7–8/2025

Wojciech Łysek

Tropem stopki

W redakcji „Twórczości” na Wiejskiej w Warszawie, gdzie ze ściany, z portretu malowanego przez Edwarda Dwurnika i ze zdjęcia, Jarosław Iwaszkiewicz spogląda nadal na swoje stare biurko, w szafach na półkach znajdują się oprawione roczniki od pierwszego zeszytu pisma. Jeśli się w ten ocean zanurzyć, łatwo zgubić orientację i zapomnieć, po co się pierwotnie sięgało do archiwalnych numerów.
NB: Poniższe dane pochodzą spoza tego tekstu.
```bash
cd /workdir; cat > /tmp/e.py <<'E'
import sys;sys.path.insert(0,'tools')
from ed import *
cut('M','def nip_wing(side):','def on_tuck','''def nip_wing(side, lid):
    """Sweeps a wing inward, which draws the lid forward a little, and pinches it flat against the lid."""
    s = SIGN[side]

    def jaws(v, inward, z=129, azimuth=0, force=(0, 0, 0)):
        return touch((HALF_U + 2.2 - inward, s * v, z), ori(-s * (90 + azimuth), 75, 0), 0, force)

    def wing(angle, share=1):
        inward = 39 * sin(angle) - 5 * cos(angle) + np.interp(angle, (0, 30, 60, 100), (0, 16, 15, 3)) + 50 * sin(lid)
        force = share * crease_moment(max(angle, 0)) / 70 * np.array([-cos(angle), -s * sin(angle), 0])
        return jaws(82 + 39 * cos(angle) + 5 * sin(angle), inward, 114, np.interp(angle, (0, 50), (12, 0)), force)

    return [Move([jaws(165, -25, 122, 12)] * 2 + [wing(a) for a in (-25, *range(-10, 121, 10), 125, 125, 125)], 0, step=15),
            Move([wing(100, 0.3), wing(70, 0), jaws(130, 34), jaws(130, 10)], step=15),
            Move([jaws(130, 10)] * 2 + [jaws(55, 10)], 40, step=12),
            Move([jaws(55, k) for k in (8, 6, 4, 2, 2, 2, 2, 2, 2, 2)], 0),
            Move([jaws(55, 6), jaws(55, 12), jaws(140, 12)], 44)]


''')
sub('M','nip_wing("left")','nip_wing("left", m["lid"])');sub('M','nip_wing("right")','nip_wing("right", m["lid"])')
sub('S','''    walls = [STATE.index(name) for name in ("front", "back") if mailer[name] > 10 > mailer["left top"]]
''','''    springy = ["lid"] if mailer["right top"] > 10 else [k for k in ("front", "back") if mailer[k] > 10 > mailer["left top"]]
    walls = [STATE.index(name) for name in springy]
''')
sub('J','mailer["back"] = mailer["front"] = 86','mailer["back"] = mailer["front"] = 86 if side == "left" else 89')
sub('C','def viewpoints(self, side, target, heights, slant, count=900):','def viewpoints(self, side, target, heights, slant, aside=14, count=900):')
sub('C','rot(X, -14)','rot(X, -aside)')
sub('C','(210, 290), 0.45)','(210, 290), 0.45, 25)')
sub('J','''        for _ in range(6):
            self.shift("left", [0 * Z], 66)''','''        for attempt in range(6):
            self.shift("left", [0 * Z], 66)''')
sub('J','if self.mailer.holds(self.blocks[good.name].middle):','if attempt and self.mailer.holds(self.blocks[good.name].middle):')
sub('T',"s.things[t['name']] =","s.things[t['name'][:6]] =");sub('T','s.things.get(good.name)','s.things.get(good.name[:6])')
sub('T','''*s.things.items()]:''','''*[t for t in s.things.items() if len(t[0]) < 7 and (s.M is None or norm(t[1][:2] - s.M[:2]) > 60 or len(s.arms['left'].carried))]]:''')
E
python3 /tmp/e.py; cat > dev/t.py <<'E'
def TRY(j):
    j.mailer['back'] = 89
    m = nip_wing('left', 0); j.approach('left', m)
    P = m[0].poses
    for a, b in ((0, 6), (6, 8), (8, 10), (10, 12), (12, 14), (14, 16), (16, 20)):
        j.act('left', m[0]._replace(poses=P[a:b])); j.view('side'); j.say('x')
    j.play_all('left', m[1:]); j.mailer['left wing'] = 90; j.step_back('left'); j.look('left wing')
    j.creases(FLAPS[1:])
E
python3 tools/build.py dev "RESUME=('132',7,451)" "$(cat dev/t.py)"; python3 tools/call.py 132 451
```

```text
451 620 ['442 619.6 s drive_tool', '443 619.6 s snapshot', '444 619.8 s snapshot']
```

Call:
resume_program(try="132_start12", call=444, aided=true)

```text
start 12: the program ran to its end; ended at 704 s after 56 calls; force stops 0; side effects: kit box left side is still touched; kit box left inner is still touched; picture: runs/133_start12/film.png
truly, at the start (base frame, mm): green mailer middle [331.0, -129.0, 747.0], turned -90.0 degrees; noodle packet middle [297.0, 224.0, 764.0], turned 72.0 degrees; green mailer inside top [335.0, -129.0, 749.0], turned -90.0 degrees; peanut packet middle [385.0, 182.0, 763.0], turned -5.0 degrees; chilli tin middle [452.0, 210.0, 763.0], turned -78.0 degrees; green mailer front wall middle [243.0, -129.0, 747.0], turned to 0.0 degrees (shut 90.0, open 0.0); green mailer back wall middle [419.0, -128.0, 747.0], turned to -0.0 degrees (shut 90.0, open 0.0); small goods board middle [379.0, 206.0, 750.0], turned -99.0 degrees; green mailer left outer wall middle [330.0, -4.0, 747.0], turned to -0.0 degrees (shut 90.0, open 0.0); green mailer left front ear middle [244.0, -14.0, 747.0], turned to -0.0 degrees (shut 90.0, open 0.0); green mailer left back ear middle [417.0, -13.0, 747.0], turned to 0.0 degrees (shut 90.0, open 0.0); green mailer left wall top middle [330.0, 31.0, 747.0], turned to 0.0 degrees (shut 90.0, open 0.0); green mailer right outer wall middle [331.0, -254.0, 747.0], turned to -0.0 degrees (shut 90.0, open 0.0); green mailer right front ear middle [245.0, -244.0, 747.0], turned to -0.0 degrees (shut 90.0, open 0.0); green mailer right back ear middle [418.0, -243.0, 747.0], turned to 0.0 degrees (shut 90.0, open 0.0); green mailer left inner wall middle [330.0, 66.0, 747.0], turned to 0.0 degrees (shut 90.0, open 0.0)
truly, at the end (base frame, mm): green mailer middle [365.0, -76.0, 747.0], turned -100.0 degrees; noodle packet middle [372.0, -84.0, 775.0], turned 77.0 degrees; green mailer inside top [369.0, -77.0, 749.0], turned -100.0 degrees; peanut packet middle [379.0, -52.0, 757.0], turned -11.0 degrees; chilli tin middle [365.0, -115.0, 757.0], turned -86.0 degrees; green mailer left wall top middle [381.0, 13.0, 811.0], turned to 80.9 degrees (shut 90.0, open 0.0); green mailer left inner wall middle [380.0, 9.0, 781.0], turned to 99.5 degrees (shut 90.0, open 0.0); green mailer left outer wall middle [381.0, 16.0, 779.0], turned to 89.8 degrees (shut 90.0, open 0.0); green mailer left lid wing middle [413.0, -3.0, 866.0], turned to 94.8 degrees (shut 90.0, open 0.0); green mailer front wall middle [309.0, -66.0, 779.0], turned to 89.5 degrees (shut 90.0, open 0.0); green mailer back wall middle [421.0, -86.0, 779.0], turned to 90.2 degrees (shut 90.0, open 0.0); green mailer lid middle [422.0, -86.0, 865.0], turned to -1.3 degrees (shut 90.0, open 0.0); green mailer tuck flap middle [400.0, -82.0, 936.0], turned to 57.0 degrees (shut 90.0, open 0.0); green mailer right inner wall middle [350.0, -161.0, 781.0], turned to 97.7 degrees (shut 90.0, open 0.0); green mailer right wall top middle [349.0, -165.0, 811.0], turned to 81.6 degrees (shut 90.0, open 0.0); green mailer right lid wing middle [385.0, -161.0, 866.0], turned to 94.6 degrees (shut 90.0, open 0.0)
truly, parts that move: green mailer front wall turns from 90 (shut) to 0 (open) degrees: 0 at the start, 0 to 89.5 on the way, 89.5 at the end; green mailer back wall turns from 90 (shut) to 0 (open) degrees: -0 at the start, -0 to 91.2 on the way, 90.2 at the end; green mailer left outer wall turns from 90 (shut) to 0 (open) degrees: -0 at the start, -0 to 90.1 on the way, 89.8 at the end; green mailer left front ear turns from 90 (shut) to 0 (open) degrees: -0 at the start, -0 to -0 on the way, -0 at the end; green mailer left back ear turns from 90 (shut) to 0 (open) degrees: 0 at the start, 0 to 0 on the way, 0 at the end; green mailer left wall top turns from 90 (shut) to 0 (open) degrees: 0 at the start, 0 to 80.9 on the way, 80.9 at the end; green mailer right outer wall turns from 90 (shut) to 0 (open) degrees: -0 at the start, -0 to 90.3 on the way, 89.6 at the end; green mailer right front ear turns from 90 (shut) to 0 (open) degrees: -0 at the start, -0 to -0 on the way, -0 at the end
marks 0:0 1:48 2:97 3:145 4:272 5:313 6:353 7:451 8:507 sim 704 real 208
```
Przyciągają i zaskakują niejednokrotnie nazwiska autorów – i tych, co byli (i są) obecni przez lata, i tych incydentalnych. Dzisiejszego czytelnika często zdumiewają poruszane tematy, zaciekawia perspektywa patrzenia na przemiany miesięcznika jako lustra zmieniających się czasów. Trzeba się bardzo skupić na technicznych szczegółach, aby zgodnie z tytułem i intencją tego tekstu podążać głównie tropem stopki i nie zwracać uwagi na szkielety wypadające z szaf.


Dane identyfikacyjne
Stopka to ten element czasopisma, który zawiera dane identyfikacyjne pozwalające scharakteryzować konkretny tytuł. Kiedy zaczyna się historia „Twórczości”, w sierpniu 1945 roku, obowiązują przepisy prawa prasowego wprowadzonego dekretem prezydenta Rzeczypospolitej z 21 listopada 1938 roku. Artykuł 4 głosi, że „Na każdym druku powinien być wskazany w języku polskim nakład i miejsce odbicia, wydawca i miejsce wydania”, z kolei artykuł 15 ustęp 1 dodaje, że „Na każdym egzemplarzu czasopisma należy wskazać, oprócz danych wymienionych w art. 4, numer kolejny czasopisma, datę i redaktora”.

Zgodnie z obecnie obowiązującą ustawą z 26 stycznia 1984 roku – Prawo prasowe (art. 27. [Stopka redakcyjna]) na każdym egzemplarzu druków periodycznych należy w widocznym i zwyczajowo przyjętym miejscu podać: nazwę i adres wydawcy lub innego właściwego organu, adres redakcji oraz imię i nazwisko redaktora naczelnego, miejsce i datę wydania, nazwę zakładu wykonującego dany druk prasowy, międzynarodowy znak informacyjny, bieżącą numerację.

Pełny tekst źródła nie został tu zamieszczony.